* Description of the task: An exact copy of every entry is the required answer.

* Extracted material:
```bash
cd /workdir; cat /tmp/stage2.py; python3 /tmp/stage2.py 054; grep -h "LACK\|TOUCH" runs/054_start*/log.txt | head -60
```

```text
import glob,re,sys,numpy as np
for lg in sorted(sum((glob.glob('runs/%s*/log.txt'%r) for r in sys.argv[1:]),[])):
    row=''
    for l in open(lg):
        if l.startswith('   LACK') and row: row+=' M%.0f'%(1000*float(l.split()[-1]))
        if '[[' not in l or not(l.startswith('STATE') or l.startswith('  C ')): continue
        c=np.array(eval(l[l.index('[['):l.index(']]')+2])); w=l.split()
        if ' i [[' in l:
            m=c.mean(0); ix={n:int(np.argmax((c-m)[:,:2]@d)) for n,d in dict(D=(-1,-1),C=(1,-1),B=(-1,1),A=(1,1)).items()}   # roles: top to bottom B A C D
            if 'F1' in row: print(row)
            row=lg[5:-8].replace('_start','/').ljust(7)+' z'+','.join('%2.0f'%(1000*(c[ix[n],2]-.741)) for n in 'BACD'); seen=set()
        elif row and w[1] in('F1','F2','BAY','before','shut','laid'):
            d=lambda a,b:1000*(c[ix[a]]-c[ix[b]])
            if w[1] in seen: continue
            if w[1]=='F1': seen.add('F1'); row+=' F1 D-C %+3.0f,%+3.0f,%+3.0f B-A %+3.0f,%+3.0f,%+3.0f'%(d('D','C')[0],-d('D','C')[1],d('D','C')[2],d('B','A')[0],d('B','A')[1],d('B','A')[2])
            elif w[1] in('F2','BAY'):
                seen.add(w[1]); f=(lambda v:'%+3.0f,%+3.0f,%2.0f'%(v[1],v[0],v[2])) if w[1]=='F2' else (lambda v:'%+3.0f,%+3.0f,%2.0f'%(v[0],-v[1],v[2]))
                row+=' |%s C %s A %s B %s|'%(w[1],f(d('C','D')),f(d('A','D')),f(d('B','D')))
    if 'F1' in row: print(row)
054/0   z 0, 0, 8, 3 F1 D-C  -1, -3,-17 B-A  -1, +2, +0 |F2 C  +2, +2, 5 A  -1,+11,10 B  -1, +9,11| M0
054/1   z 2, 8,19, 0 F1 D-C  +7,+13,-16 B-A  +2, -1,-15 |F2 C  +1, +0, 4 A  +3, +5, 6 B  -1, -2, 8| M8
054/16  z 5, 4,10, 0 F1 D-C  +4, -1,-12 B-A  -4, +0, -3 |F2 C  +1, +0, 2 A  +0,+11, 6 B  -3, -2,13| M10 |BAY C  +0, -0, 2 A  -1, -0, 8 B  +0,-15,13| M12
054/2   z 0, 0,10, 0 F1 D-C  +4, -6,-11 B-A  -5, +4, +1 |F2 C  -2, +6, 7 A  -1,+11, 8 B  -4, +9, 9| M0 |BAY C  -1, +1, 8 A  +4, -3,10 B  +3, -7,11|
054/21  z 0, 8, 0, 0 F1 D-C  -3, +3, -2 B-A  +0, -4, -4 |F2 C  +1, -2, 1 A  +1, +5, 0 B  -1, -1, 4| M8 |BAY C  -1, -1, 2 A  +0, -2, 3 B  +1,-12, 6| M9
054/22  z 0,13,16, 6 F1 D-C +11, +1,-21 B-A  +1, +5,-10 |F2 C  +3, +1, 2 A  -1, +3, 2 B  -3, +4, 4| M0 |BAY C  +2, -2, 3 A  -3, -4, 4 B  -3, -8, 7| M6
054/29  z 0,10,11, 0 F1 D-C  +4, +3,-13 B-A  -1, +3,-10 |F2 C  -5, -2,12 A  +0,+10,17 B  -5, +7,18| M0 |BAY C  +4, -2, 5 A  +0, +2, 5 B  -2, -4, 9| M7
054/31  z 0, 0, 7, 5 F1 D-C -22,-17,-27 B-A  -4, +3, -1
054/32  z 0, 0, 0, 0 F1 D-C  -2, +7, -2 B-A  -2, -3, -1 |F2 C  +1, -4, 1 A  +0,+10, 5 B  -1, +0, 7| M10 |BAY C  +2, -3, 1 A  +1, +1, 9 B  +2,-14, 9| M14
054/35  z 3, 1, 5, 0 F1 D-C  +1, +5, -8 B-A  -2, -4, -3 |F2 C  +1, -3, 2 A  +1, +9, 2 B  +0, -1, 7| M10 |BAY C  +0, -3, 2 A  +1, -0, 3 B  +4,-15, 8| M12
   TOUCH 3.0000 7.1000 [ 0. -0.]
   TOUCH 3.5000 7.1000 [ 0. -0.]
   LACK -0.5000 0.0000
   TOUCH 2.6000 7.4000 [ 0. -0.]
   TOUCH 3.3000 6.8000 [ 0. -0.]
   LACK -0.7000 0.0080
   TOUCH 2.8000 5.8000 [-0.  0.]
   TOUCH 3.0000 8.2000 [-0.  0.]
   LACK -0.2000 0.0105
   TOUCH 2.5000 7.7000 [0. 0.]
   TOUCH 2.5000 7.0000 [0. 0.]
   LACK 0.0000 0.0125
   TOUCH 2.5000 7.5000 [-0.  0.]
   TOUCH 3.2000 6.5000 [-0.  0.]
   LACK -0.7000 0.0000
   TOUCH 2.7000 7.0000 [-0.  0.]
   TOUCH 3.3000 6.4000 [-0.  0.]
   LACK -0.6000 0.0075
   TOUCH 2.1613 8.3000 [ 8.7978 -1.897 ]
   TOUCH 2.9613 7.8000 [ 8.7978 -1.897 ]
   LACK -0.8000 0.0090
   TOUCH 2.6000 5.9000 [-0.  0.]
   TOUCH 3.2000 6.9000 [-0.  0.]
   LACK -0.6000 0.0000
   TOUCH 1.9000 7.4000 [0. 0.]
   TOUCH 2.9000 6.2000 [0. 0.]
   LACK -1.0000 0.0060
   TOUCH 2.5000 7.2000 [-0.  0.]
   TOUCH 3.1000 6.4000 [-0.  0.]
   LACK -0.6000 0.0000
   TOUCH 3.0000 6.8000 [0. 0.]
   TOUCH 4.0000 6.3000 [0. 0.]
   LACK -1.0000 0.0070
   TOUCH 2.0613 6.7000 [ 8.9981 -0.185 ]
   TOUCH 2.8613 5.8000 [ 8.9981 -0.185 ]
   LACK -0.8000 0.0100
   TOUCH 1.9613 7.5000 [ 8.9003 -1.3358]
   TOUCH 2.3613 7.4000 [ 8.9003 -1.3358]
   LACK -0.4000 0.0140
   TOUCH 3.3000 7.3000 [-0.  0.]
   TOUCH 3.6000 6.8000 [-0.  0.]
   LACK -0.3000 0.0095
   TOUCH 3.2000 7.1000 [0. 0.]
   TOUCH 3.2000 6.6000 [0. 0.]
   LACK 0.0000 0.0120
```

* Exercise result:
```bash
cd /workdir; cat /tmp/stage2.py; python3 /tmp/stage2.py 054; grep -h "LACK\|TOUCH" runs/054_start*/log.txt | head -60
```

```text
import glob,re,sys,numpy as np
for lg in sorted(sum((glob.glob('runs/%s*/log.txt'%r) for r in sys.argv[1:]),[])):
    row=''
    for l in open(lg):
        if l.startswith('   LACK') and row: row+=' M%.0f'%(1000*float(l.split()[-1]))
        if '[[' not in l or not(l.startswith('STATE') or l.startswith('  C ')): continue
        c=np.array(eval(l[l.index('[['):l.index(']]')+2])); w=l.split()
        if ' i [[' in l:
            m=c.mean(0); ix={n:int(np.argmax((c-m)[:,:2]@d)) for n,d in dict(D=(-1,-1),C=(1,-1),B=(-1,1),A=(1,1)).items()}   # roles: top to bottom B A C D
            if 'F1' in row: print(row)
            row=lg[5:-8].replace('_start','/').ljust(7)+' z'+','.join('%2.0f'%(1000*(c[ix[n],2]-.741)) for n in 'BACD'); seen=set()
        elif row and w[1] in('F1','F2','BAY','before','shut','laid'):
            d=lambda a,b:1000*(c[ix[a]]-c[ix[b]])
            if w[1] in seen: continue
            if w[1]=='F1': seen.add('F1'); row+=' F1 D-C %+3.0f,%+3.0f,%+3.0f B-A %+3.0f,%+3.0f,%+3.0f'%(d('D','C')[0],-d('D','C')[1],d('D','C')[2],d('B','A')[0],d('B','A')[1],d('B','A')[2])
            elif w[1] in('F2','BAY'):
                seen.add(w[1]); f=(lambda v:'%+3.0f,%+3.0f,%2.0f'%(v[1],v[0],v[2])) if w[1]=='F2' else (lambda v:'%+3.0f,%+3.0f,%2.0f'%(v[0],-v[1],v[2]))
                row+=' |%s C %s A %s B %s|'%(w[1],f(d('C','D')),f(d('A','D')),f(d('B','D')))
    if 'F1' in row: print(row)
054/0   z 0, 0, 8, 3 F1 D-C  -1, -3,-17 B-A  -1, +2, +0 |F2 C  +2, +2, 5 A  -1,+11,10 B  -1, +9,11| M0
054/1   z 2, 8,19, 0 F1 D-C  +7,+13,-16 B-A  +2, -1,-15 |F2 C  +1, +0, 4 A  +3, +5, 6 B  -1, -2, 8| M8
054/16  z 5, 4,10, 0 F1 D-C  +4, -1,-12 B-A  -4, +0, -3 |F2 C  +1, +0, 2 A  +0,+11, 6 B  -3, -2,13| M10 |BAY C  +0, -0, 2 A  -1, -0, 8 B  +0,-15,13| M12
054/2   z 0, 0,10, 0 F1 D-C  +4, -6,-11 B-A  -5, +4, +1 |F2 C  -2, +6, 7 A  -1,+11, 8 B  -4, +9, 9| M0 |BAY C  -1, +1, 8 A  +4, -3,10 B  +3, -7,11|
054/21  z 0, 8, 0, 0 F1 D-C  -3, +3, -2 B-A  +0, -4, -4 |F2 C  +1, -2, 1 A  +1, +5, 0 B  -1, -1, 4| M8 |BAY C  -1, -1, 2 A  +0, -2, 3 B  +1,-12, 6| M9
054/22  z 0,13,16, 6 F1 D-C +11, +1,-21 B-A  +1, +5,-10 |F2 C  +3, +1, 2 A  -1, +3, 2 B  -3, +4, 4| M0 |BAY C  +2, -2, 3 A  -3, -4, 4 B  -3, -8, 7| M6
054/29  z 0,10,11, 0 F1 D-C  +4, +3,-13 B-A  -1, +3,-10 |F2 C  -5, -2,12 A  +0,+10,17 B  -5, +7,18| M0 |BAY C  +4, -2, 5 A  +0, +2, 5 B  -2, -4, 9| M7
054/31  z 0, 0, 7, 5 F1 D-C -22,-17,-27 B-A  -4, +3, -1
054/32  z 0, 0, 0, 0 F1 D-C  -2, +7, -2 B-A  -2, -3, -1 |F2 C  +1, -4, 1 A  +0,+10, 5 B  -1, +0, 7| M10 |BAY C  +2, -3, 1 A  +1, +1, 9 B  +2,-14, 9| M14
054/35  z 3, 1, 5, 0 F1 D-C  +1, +5, -8 B-A  -2, -4, -3 |F2 C  +1, -3, 2 A  +1, +9, 2 B  +0, -1, 7| M10 |BAY C  +0, -3, 2 A  +1, -0, 3 B  +4,-15, 8| M12
   TOUCH 3.0000 7.1000 [ 0. -0.]
   TOUCH 3.5000 7.1000 [ 0. -0.]
   LACK -0.5000 0.0000
   TOUCH 2.6000 7.4000 [ 0. -0.]
   TOUCH 3.3000 6.8000 [ 0. -0.]
   LACK -0.7000 0.0080
   TOUCH 2.8000 5.8000 [-0.  0.]
   TOUCH 3.0000 8.2000 [-0.  0.]
   LACK -0.2000 0.0105
   TOUCH 2.5000 7.7000 [0. 0.]
   TOUCH 2.5000 7.0000 [0. 0.]
   LACK 0.0000 0.0125
   TOUCH 2.5000 7.5000 [-0.  0.]
   TOUCH 3.2000 6.5000 [-0.  0.]
   LACK -0.7000 0.0000
   TOUCH 2.7000 7.0000 [-0.  0.]
   TOUCH 3.3000 6.4000 [-0.  0.]
   LACK -0.6000 0.0075
   TOUCH 2.1613 8.3000 [ 8.7978 -1.897 ]
   TOUCH 2.9613 7.8000 [ 8.7978 -1.897 ]
   LACK -0.8000 0.0090
   TOUCH 2.6000 5.9000 [-0.  0.]
   TOUCH 3.2000 6.9000 [-0.  0.]
   LACK -0.6000 0.0000
   TOUCH 1.9000 7.4000 [0. 0.]
   TOUCH 2.9000 6.2000 [0. 0.]
   LACK -1.0000 0.0060
   TOUCH 2.5000 7.2000 [-0.  0.]
   TOUCH 3.1000 6.4000 [-0.  0.]
   LACK -0.6000 0.0000
   TOUCH 3.0000 6.8000 [0. 0.]
   TOUCH 4.0000 6.3000 [0. 0.]
   LACK -1.0000 0.0070
   TOUCH 2.0613 6.7000 [ 8.9981 -0.185 ]
   TOUCH 2.8613 5.8000 [ 8.9981 -0.185 ]
   LACK -0.8000 0.0100
   TOUCH 1.9613 7.5000 [ 8.9003 -1.3358]
   TOUCH 2.3613 7.4000 [ 8.9003 -1.3358]
   LACK -0.4000 0.0140
   TOUCH 3.3000 7.3000 [-0.  0.]
   TOUCH 3.6000 6.8000 [-0.  0.]
   LACK -0.3000 0.0095
   TOUCH 3.2000 7.1000 [0. 0.]
   TOUCH 3.2000 6.6000 [0. 0.]
   LACK 0.0000 0.0120
```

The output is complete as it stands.